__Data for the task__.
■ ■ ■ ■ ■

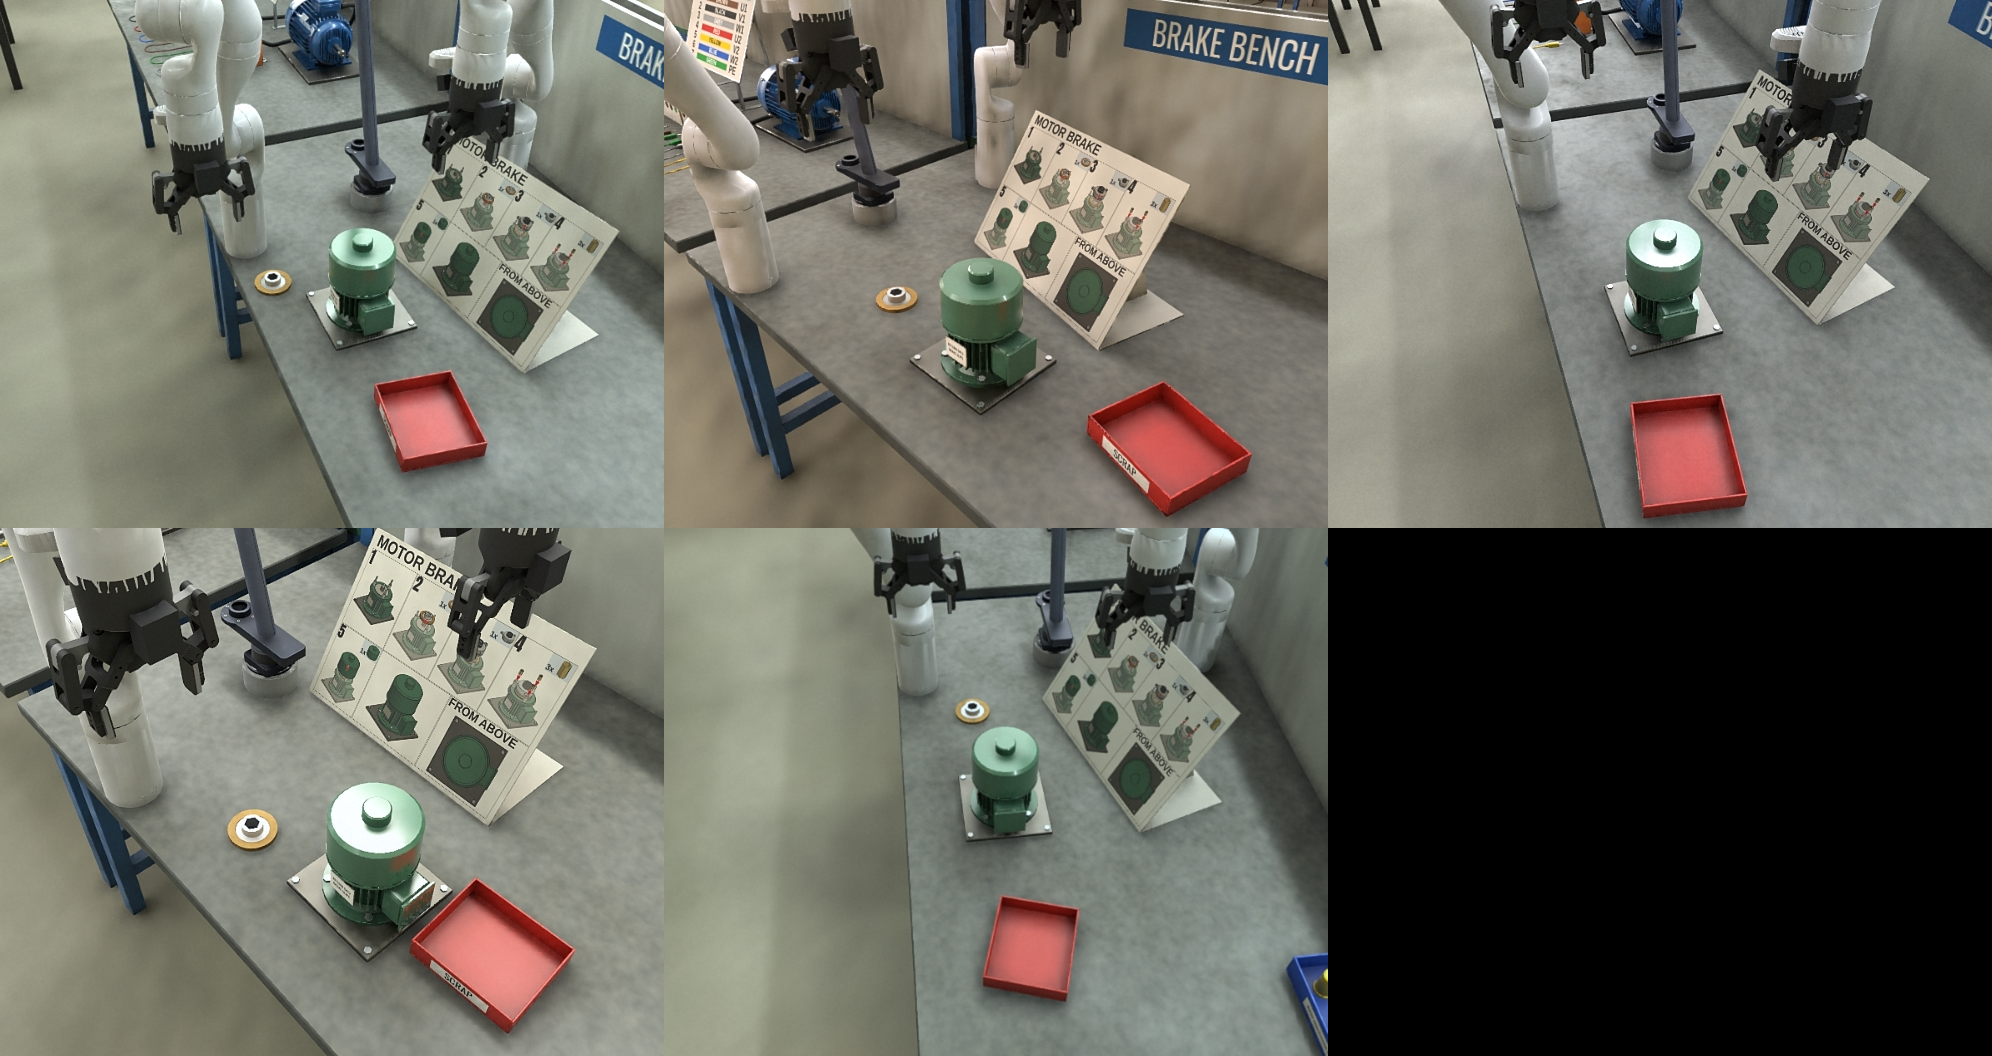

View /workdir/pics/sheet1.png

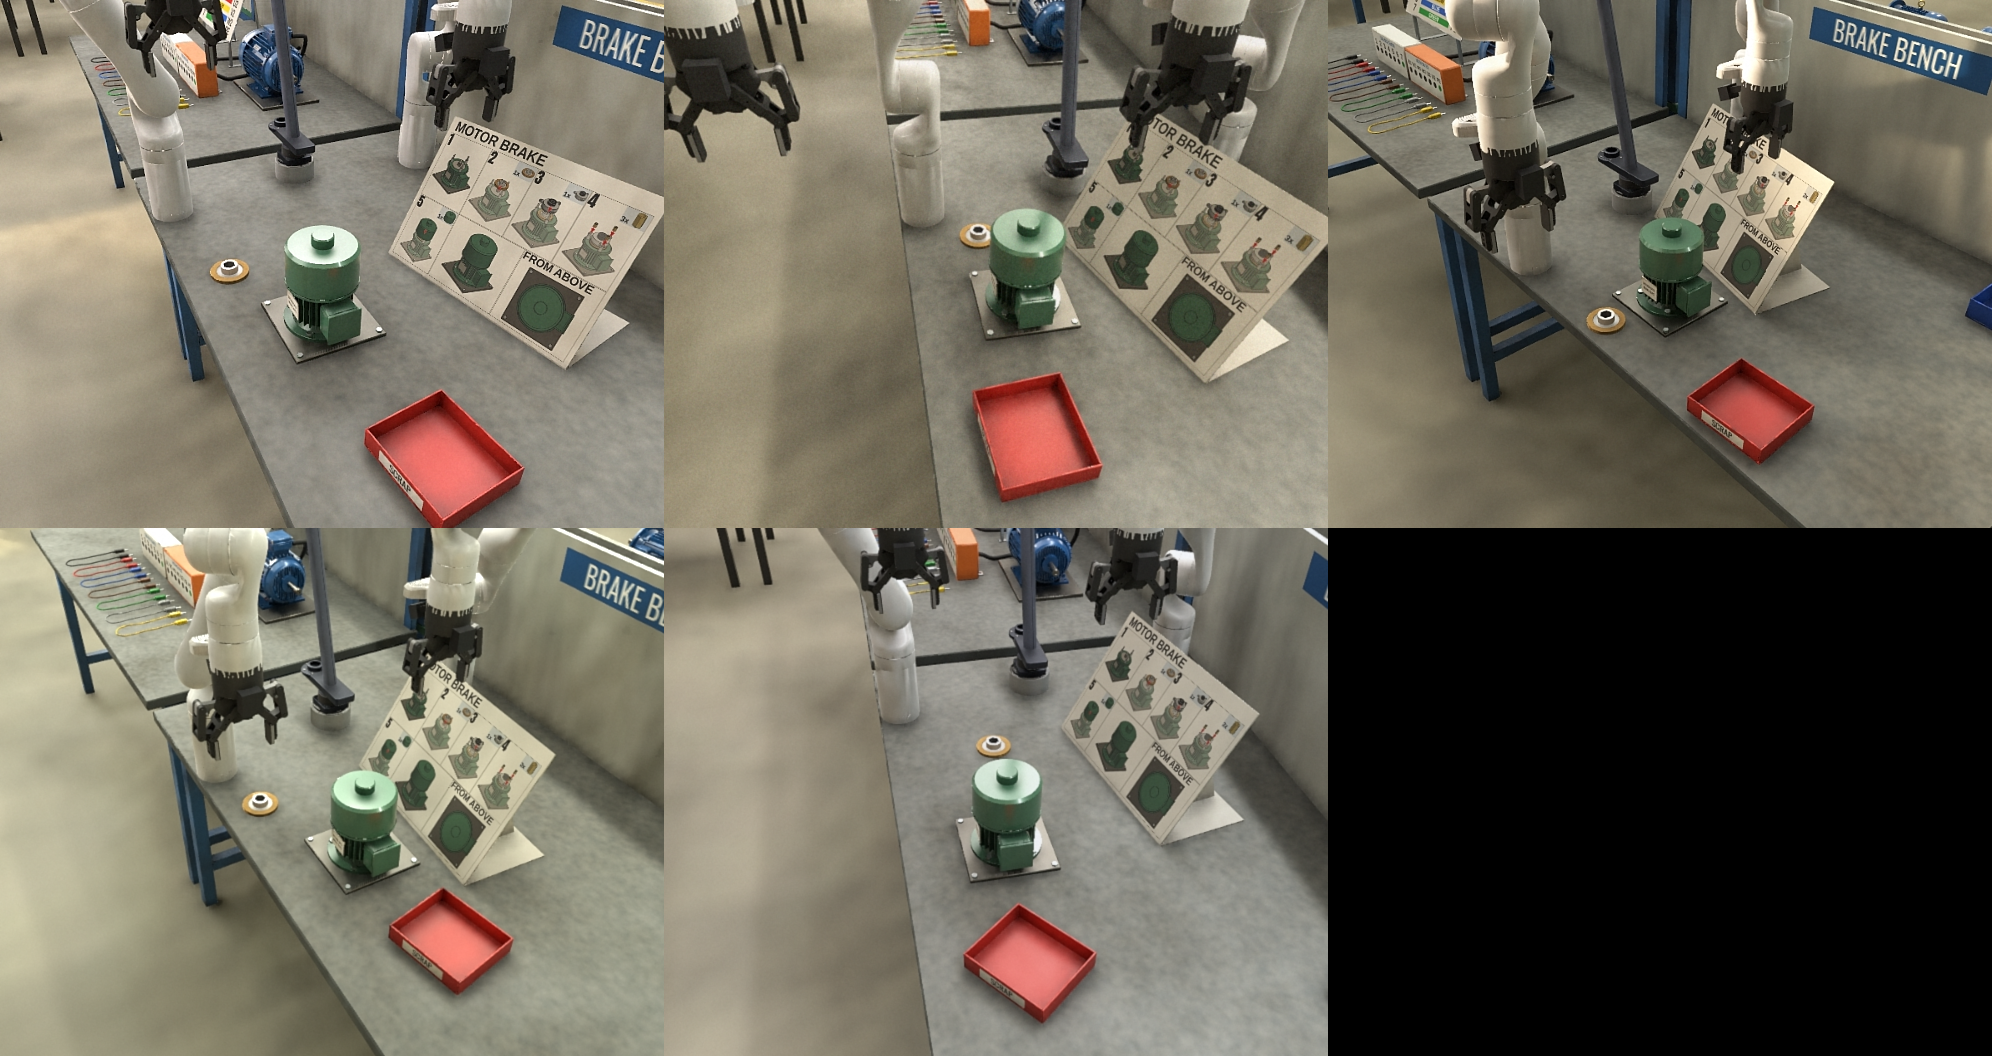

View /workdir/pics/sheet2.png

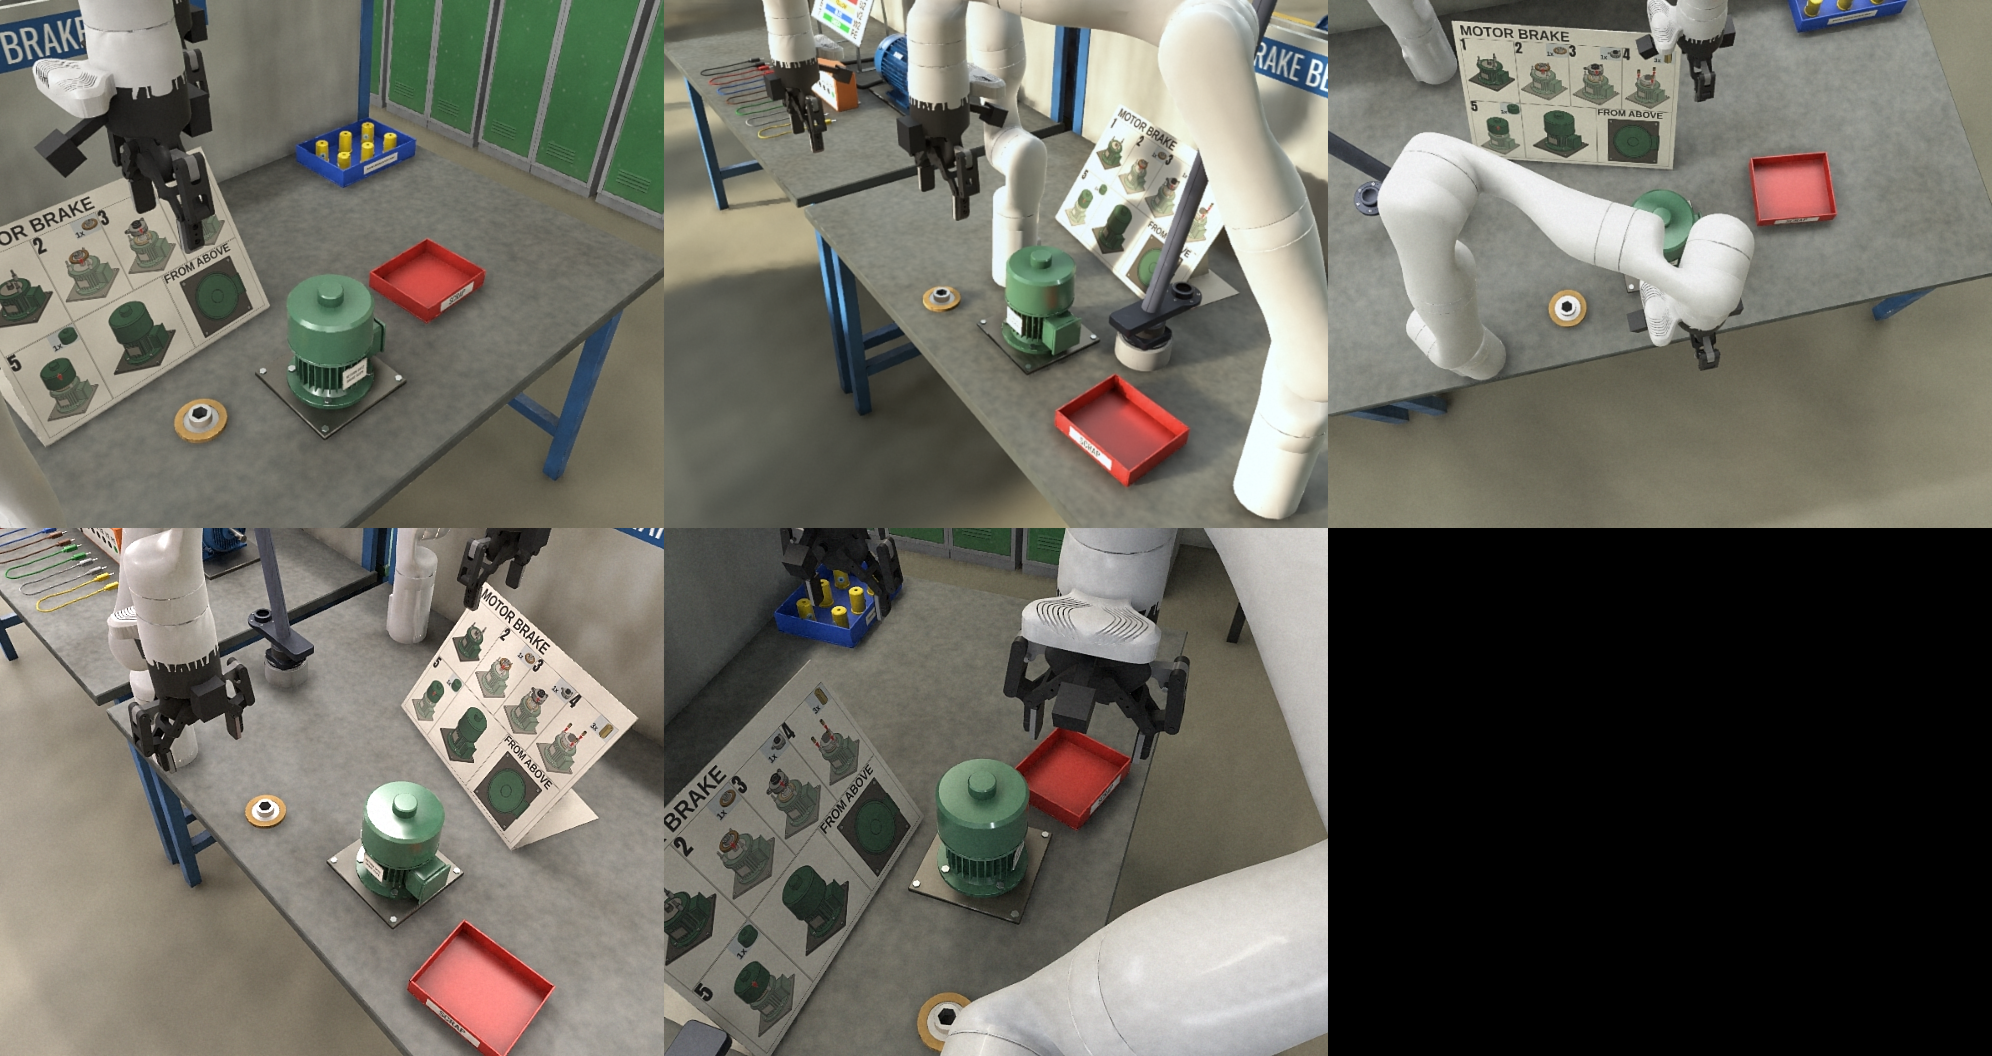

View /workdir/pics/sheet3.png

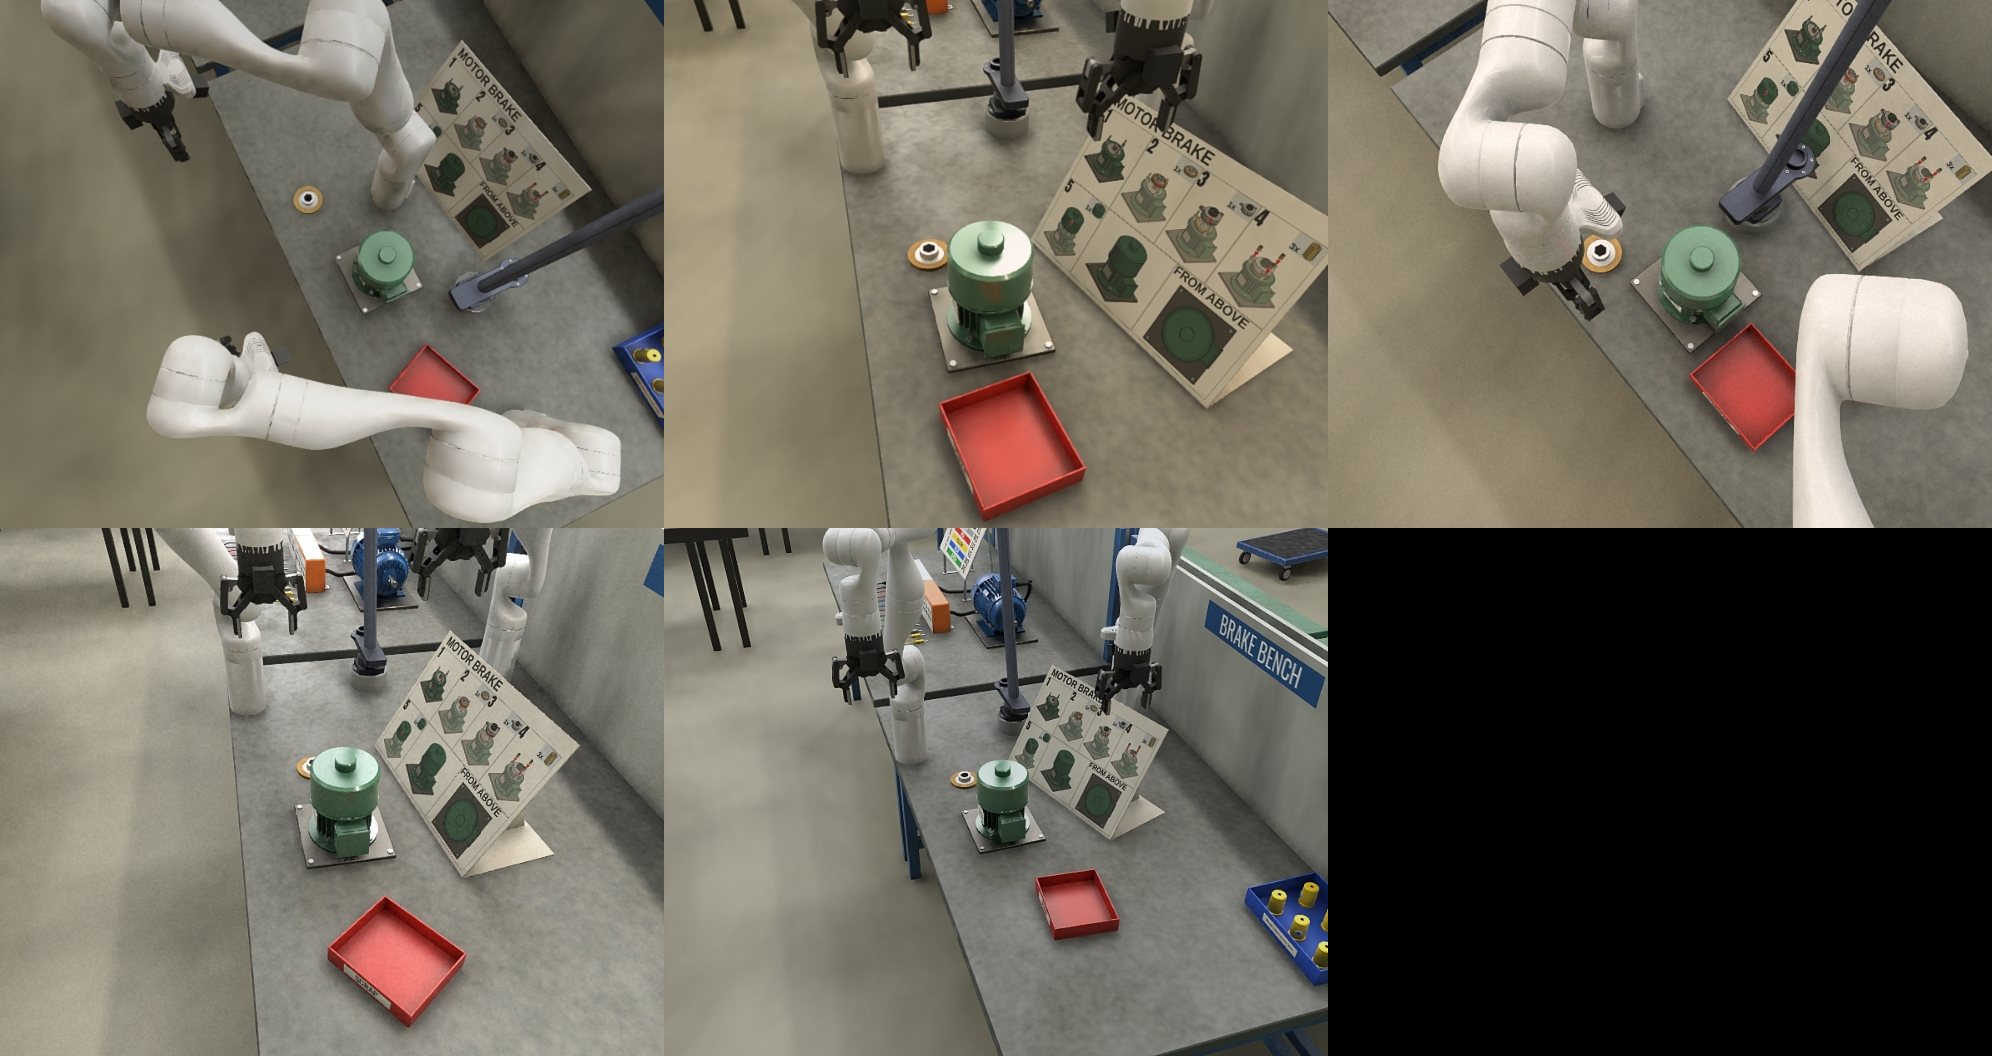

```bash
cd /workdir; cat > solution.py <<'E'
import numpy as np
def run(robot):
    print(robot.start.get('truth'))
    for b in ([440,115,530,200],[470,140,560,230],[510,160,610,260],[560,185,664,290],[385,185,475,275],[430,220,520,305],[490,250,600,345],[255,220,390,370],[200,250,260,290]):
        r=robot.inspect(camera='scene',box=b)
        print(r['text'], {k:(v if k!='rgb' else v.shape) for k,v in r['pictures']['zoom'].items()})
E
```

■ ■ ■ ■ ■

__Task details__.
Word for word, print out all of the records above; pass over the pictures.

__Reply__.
View /workdir/pics/sheet1.png


View /workdir/pics/sheet2.png


View /workdir/pics/sheet3.png


```bash
cd /workdir; cat > solution.py <<'E'
import numpy as np
def run(robot):
    print(robot.start.get('truth'))
    for b in ([440,115,530,200],[470,140,560,230],[510,160,610,260],[560,185,664,290],[385,185,475,275],[430,220,520,305],[490,250,600,345],[255,220,390,370],[200,250,260,290]):
        r=robot.inspect(camera='scene',box=b)
        print(r['text'], {k:(v if k!='rgb' else v.shape) for k,v in r['pictures']['zoom'].items()})
E
```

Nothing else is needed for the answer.